Endpoint conclusion:

no adverse effect observed

Dose descriptor:

discriminating dose

Value:

5 000 mg/kg bw

Additional information

Acute toxicity: oral

Several non-guideline oral acute toxicity studies have been reported. In rats the oral LD50 value was determined to be 4000 mg/kg bw (BASF, 1966). At doses of 4000 mg/kg bw and higher, the following clinical signs were noted: piloerection, high stepping gait, slight stagger, mouth discharge, eye discharge, diarrhea, lateral and abdominal position, slight tremor, partly dyspnoea, heavy stagger, eye and nose crusts, cramped hind limb, ruffled fur smeared at the anogenital region, nose and mouth. Surviving animals were very timid and recovered from day 4. At necropsy, gastro-intestinal irritation and remaining substance in the stomach were observed upon macroscopic examination in one animal of the highest dose group (i.e. 6400 mg/kg bw).
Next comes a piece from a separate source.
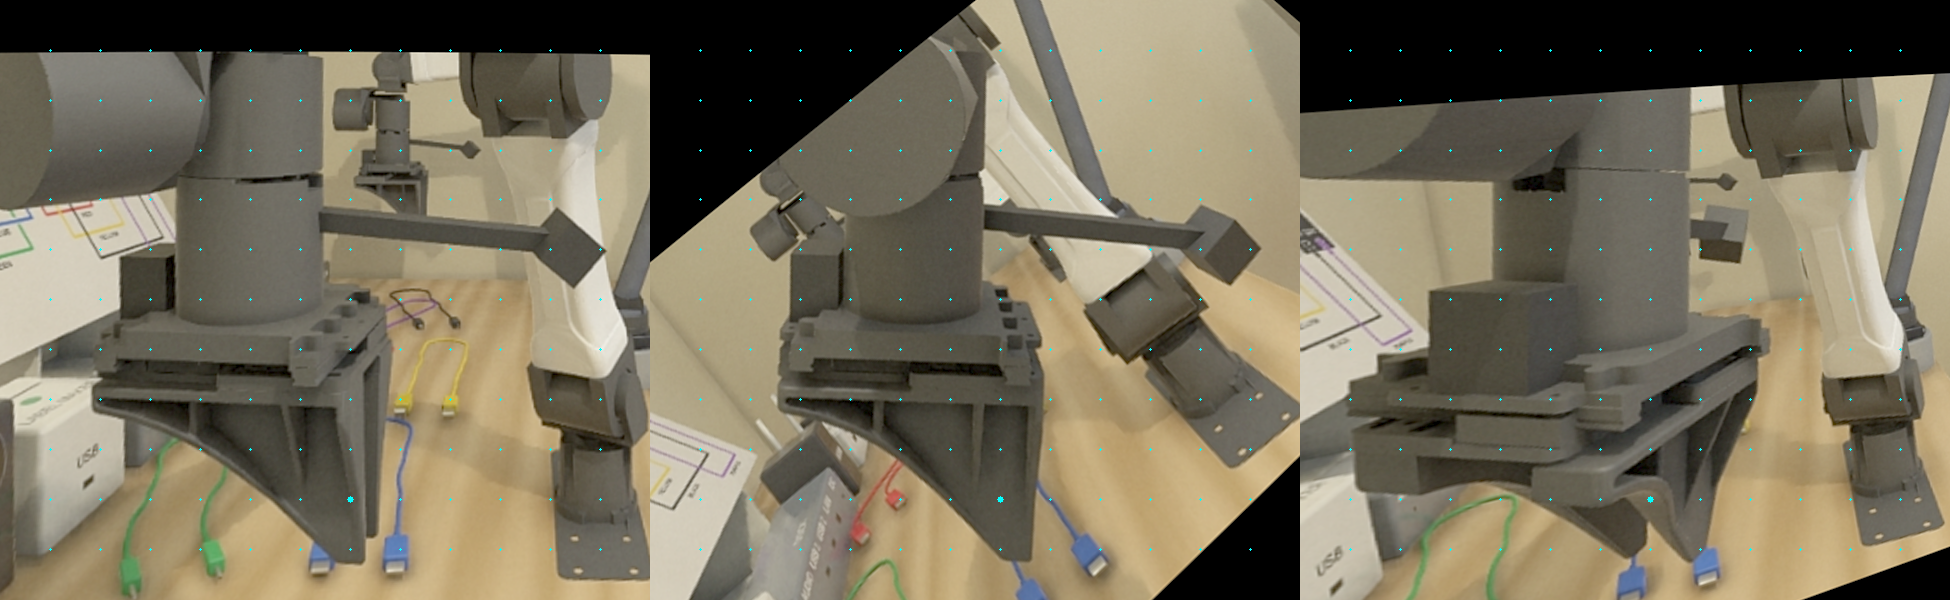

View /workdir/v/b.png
Other investigators established oral LD50 values in rats of 6500 mg/kg bw (Smyth et al., 1941) and 5994 mg/kg bw (Dow, 1980).
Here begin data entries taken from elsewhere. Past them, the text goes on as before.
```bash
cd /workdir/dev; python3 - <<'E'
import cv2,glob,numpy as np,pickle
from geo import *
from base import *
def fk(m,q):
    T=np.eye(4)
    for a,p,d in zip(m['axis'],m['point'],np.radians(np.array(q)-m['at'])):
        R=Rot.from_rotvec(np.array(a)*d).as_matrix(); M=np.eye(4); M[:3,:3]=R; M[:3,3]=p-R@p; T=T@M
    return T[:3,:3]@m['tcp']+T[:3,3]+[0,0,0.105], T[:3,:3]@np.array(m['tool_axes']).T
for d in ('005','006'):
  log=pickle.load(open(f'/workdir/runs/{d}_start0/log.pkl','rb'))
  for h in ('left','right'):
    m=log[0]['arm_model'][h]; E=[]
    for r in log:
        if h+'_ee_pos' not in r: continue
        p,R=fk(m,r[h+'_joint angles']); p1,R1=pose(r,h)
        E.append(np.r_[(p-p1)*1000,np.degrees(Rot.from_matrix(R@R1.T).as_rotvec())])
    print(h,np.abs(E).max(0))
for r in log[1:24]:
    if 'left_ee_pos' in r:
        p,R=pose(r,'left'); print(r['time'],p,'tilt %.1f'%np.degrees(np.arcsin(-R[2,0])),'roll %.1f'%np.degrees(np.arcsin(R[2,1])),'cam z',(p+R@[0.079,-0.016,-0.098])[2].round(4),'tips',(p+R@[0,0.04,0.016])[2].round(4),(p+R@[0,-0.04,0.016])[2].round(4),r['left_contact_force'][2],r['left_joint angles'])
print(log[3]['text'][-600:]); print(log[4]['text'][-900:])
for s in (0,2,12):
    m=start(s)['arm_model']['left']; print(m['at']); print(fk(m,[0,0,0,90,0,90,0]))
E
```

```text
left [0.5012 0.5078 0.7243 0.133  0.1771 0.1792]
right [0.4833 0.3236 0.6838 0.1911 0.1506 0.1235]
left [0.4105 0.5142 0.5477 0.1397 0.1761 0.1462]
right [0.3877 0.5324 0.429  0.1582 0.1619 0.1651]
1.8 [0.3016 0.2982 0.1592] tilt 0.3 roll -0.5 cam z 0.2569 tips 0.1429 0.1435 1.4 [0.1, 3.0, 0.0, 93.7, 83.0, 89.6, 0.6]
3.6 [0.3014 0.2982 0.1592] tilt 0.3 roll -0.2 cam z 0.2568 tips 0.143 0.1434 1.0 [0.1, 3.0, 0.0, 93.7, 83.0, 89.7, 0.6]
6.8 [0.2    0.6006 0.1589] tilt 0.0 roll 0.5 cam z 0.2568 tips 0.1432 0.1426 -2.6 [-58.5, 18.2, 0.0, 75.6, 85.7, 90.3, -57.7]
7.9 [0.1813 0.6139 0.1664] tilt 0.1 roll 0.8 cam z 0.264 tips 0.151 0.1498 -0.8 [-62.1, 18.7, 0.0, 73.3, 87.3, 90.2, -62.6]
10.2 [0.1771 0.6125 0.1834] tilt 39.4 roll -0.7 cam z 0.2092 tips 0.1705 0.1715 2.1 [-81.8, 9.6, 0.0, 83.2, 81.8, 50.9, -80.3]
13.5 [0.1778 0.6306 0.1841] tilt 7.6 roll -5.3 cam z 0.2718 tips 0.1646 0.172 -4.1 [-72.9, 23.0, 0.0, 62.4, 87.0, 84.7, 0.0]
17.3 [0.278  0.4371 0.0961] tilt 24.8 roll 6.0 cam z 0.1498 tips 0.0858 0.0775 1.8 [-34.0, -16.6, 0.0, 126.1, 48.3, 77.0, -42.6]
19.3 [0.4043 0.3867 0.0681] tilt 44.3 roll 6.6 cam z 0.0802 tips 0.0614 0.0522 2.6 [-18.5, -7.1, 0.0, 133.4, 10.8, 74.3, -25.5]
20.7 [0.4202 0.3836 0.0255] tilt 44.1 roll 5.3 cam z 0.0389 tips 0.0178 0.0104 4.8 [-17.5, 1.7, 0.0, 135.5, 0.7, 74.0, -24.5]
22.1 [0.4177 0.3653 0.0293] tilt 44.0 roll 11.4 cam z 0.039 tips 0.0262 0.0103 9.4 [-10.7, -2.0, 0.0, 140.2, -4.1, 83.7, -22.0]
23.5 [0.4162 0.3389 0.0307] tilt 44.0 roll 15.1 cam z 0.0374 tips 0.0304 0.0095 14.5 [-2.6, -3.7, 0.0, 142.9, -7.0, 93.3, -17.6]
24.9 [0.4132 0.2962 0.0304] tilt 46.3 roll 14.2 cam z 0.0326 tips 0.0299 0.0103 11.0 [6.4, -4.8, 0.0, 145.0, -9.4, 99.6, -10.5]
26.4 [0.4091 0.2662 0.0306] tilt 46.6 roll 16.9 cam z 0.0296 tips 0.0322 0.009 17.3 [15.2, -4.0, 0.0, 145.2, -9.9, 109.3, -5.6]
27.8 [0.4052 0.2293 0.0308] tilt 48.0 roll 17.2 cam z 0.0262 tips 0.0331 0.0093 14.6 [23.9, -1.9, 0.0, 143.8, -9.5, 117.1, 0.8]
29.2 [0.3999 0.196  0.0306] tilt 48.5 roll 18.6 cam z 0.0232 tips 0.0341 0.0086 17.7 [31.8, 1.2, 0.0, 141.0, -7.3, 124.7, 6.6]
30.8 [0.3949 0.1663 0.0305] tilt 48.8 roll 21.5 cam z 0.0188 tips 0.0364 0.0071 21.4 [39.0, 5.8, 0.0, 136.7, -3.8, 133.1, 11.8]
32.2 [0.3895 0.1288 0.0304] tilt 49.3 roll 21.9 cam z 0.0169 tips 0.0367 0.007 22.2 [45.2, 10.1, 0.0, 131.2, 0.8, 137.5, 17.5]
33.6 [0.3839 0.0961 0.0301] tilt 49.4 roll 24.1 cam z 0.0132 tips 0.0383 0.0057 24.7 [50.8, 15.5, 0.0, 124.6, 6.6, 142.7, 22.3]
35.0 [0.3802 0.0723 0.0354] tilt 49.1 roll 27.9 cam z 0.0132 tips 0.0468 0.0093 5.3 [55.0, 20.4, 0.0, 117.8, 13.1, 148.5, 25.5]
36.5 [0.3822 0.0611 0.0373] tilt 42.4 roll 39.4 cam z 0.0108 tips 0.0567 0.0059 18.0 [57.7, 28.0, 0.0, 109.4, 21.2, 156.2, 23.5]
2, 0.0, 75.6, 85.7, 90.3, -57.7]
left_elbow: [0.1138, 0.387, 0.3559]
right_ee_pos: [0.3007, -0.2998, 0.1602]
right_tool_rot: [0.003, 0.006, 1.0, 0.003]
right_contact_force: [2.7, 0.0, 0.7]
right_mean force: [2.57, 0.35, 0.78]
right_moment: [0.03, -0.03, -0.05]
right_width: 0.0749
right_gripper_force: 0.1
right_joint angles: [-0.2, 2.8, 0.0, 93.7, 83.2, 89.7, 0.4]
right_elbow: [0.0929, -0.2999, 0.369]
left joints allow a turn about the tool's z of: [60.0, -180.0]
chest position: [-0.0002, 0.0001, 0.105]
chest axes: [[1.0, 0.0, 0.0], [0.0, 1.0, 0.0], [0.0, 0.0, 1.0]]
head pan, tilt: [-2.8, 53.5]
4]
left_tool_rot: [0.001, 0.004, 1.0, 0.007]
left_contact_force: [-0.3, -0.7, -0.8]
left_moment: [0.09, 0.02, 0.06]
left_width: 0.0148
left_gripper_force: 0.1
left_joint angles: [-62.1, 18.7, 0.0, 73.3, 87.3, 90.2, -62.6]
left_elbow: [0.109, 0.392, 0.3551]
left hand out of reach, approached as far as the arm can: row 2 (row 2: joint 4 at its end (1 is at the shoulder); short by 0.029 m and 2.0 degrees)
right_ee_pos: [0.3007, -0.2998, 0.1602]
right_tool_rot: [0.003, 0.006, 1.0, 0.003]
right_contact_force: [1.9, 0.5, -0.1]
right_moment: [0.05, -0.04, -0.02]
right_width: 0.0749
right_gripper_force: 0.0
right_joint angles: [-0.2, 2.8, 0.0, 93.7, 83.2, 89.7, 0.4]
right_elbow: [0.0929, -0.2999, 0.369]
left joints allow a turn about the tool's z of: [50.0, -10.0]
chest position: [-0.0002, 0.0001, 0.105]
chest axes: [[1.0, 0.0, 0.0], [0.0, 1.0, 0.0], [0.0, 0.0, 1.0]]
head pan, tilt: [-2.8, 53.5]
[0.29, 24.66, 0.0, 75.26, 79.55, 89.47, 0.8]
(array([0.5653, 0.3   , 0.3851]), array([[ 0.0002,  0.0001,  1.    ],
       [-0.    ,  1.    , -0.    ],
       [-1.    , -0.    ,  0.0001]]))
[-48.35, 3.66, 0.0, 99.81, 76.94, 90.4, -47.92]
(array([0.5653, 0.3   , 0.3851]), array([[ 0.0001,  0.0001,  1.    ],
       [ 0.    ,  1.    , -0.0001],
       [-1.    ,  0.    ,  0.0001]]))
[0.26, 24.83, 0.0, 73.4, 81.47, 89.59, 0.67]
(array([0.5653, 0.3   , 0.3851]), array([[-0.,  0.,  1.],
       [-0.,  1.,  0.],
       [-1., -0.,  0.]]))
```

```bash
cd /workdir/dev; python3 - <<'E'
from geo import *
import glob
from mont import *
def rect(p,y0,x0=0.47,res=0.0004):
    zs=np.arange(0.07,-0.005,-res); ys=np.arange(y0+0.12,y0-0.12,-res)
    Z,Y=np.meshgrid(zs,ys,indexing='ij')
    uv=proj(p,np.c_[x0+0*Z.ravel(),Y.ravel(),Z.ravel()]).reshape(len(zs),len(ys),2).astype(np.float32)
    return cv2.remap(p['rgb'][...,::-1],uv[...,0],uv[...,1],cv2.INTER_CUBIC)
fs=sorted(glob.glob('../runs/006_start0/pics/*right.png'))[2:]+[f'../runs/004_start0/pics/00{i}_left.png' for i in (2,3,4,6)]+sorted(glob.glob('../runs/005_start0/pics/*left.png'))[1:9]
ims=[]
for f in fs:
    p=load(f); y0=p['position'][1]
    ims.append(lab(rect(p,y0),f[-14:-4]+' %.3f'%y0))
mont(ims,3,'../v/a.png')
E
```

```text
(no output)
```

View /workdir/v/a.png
Acute toxicity: inhalation

Due to its extremely low volatility, there is a lack of data documenting the acute inhalation toxicity. As good quality data for the oral and dermal route is available, in accordance with column 2 of REACH Annex VIII, a study regarding the inhalation route is not required. One limited report stated that whole-body exposure of rats to a saturated test substance atmosphere (concentration not given) at 20°C for 8 hours failed to cause any deaths, therefore no LC50 value has been determined for this compound (BASF, 1966). In a study on respiratory irritation, mice were exposed to aerosol concentrations of 329 - 1070 mg/m3 test substance (Detwiler-Okabayashi, 1996). The 3-hour exposure caused sensory irritation (immediate onset) and pulmonary irritation (delayed onset). No mortality was observed. Post-exposure recovery of the breathing frequency was moderate to good.

Acute toxicity: dermal

Female New Zealand White rabbits were administered undiluted test material via dermal application under an impervious cuff to their trunks for 24 hours, followed by a 14-day recovery period. No evidence of systemic toxicity was reported and the LD50 was greater than 5000 mg/kg bw. Only modest skin irritation was evident following the 24 hours of exposure (Dow, 1980).

Justification for classification or non-classification

Based on the results of acute oral, inhalation and dermal toxicity studies, the test substance does not need to be classified according to the EU Classification, Labelling and Packaging of Substances and Mixtures (CLP) Regulation (EC) No. 1272/2008.